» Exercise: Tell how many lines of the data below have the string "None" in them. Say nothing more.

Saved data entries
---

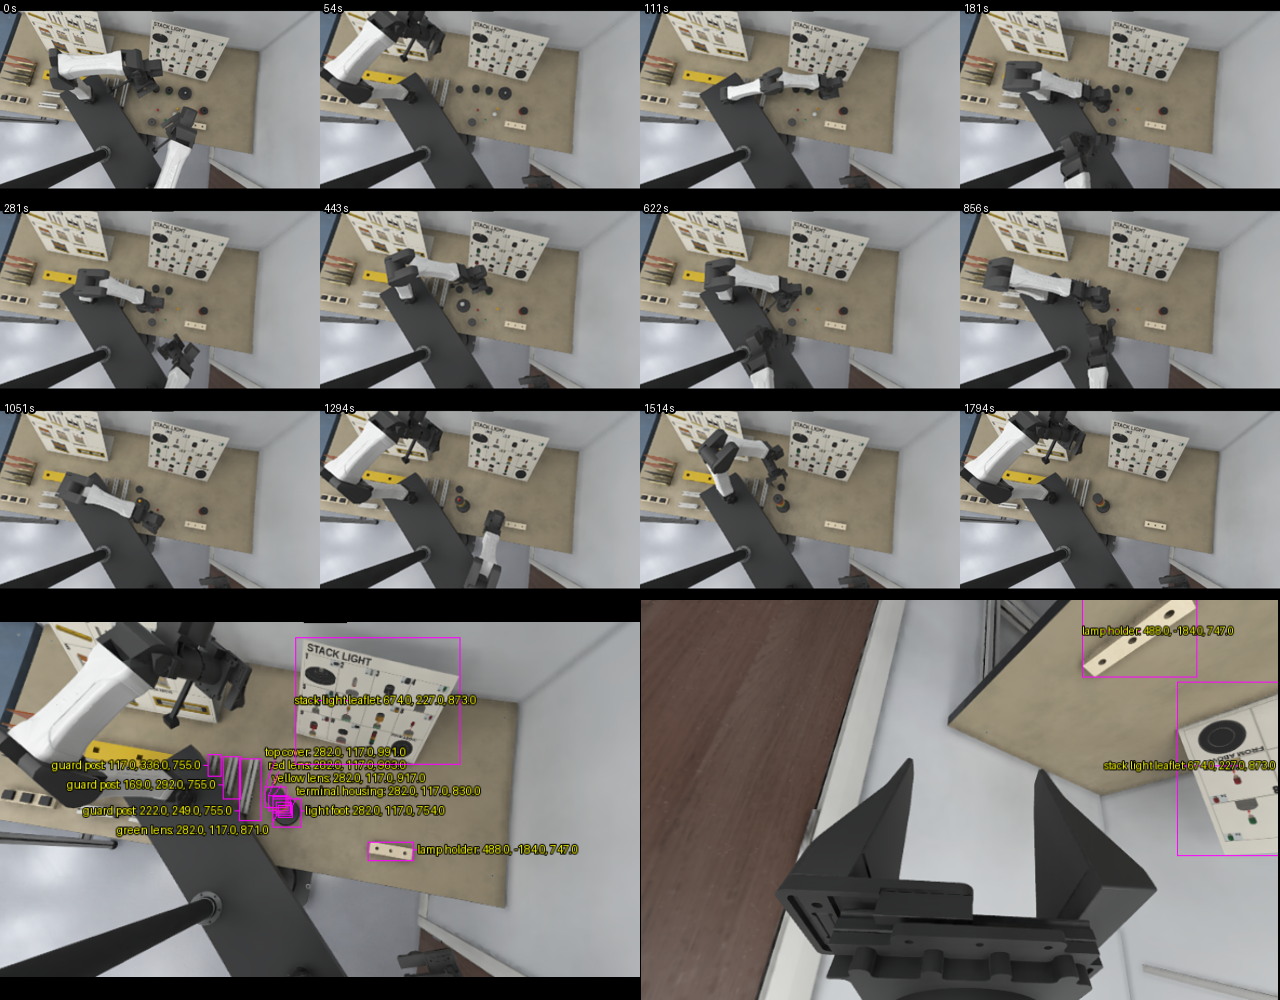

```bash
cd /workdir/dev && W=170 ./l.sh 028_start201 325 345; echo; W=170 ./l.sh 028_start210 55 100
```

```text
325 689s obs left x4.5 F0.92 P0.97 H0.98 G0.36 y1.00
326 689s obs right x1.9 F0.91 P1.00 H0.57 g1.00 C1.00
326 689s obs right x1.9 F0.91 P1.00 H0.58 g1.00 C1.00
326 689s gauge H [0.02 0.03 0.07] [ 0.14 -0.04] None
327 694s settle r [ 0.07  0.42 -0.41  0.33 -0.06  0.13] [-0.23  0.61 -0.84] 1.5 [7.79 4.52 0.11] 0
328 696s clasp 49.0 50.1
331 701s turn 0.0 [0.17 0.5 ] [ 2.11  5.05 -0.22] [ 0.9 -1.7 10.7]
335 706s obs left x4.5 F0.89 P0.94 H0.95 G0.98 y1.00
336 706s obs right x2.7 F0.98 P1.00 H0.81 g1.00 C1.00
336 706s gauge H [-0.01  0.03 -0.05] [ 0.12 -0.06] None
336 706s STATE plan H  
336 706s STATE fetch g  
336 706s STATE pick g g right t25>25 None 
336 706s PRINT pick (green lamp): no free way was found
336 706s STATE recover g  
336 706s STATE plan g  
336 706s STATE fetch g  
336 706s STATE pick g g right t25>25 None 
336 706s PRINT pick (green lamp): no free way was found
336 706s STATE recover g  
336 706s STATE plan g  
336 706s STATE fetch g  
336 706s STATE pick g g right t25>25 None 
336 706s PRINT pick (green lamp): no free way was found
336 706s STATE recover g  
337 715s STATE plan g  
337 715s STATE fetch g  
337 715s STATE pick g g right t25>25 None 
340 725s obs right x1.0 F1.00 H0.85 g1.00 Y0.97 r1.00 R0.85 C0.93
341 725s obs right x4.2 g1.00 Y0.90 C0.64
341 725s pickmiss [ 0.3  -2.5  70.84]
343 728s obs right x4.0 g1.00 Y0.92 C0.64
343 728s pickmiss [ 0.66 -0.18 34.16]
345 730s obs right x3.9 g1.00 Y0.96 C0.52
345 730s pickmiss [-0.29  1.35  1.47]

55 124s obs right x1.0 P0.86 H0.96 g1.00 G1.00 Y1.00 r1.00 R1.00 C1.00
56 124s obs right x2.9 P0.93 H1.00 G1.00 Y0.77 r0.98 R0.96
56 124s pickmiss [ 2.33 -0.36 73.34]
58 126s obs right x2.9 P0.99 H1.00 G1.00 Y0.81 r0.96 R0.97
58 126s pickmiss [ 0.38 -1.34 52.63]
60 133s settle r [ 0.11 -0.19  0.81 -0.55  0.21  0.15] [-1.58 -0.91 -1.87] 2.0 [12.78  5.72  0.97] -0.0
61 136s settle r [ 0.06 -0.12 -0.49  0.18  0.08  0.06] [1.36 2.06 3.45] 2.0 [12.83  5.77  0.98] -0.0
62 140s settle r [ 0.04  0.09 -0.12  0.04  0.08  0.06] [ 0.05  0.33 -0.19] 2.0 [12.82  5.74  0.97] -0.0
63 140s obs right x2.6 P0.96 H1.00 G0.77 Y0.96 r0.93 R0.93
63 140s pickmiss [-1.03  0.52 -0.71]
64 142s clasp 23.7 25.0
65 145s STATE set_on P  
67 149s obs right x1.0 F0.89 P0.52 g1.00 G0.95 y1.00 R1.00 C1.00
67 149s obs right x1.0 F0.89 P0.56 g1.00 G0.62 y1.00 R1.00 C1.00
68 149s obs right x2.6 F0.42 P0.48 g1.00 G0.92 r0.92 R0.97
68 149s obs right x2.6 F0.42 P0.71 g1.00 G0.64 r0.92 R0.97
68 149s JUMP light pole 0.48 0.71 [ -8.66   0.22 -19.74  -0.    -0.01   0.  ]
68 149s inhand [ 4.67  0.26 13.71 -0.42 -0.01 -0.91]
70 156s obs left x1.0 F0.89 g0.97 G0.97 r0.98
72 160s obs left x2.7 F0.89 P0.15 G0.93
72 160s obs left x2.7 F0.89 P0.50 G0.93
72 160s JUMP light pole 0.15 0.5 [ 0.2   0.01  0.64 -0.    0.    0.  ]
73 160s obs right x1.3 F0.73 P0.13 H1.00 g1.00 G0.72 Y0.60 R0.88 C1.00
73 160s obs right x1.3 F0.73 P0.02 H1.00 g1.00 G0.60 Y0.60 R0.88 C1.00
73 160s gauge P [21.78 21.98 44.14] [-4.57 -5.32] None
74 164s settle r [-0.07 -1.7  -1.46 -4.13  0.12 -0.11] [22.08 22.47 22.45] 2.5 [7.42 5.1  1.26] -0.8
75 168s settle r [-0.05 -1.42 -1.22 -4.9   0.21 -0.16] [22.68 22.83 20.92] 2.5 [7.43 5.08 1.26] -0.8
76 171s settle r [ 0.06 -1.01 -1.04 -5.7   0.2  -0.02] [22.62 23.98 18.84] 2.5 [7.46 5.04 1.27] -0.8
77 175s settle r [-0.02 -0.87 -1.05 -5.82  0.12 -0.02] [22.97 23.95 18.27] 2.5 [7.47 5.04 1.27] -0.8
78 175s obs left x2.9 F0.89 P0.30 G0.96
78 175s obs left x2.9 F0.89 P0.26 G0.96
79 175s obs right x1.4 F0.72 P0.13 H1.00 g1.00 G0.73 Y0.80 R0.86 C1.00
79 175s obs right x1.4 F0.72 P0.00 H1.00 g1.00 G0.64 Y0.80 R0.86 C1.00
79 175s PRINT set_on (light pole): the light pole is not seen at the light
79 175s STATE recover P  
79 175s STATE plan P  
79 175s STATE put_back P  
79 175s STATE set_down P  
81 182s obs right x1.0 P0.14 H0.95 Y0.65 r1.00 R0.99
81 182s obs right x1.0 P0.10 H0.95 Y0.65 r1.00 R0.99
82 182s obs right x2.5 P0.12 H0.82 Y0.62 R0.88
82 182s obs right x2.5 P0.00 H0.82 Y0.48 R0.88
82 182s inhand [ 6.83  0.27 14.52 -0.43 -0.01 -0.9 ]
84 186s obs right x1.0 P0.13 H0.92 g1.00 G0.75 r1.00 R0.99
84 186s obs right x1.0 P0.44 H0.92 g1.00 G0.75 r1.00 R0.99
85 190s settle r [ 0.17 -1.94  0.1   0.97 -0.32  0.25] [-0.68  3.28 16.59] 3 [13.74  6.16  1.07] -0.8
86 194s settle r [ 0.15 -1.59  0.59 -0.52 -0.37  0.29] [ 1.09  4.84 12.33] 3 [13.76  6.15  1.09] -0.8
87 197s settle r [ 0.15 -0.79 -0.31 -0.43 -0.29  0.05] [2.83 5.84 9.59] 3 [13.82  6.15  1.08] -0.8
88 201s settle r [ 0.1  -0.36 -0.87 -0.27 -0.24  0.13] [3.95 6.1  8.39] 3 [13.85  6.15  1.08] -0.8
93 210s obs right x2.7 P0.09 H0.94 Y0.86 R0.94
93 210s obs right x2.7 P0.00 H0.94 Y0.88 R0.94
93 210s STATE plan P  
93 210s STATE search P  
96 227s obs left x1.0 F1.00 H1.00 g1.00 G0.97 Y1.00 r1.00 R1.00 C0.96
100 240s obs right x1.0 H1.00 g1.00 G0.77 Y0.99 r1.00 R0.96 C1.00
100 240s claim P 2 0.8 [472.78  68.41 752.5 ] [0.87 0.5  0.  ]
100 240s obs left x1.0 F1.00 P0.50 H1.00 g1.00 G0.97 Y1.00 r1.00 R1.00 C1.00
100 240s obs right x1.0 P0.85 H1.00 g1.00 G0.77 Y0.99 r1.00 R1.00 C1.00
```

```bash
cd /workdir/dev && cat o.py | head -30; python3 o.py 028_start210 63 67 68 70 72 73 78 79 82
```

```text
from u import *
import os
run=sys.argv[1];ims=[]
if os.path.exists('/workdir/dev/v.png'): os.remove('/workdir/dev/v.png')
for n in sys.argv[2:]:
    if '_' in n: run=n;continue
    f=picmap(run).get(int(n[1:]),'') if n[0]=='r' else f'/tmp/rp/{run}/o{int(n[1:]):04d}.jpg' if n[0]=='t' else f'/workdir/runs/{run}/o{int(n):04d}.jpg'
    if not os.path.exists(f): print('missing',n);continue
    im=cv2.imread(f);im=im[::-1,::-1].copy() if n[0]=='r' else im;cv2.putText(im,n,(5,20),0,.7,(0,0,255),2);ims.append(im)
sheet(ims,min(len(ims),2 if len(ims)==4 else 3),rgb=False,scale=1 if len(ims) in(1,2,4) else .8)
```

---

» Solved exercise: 7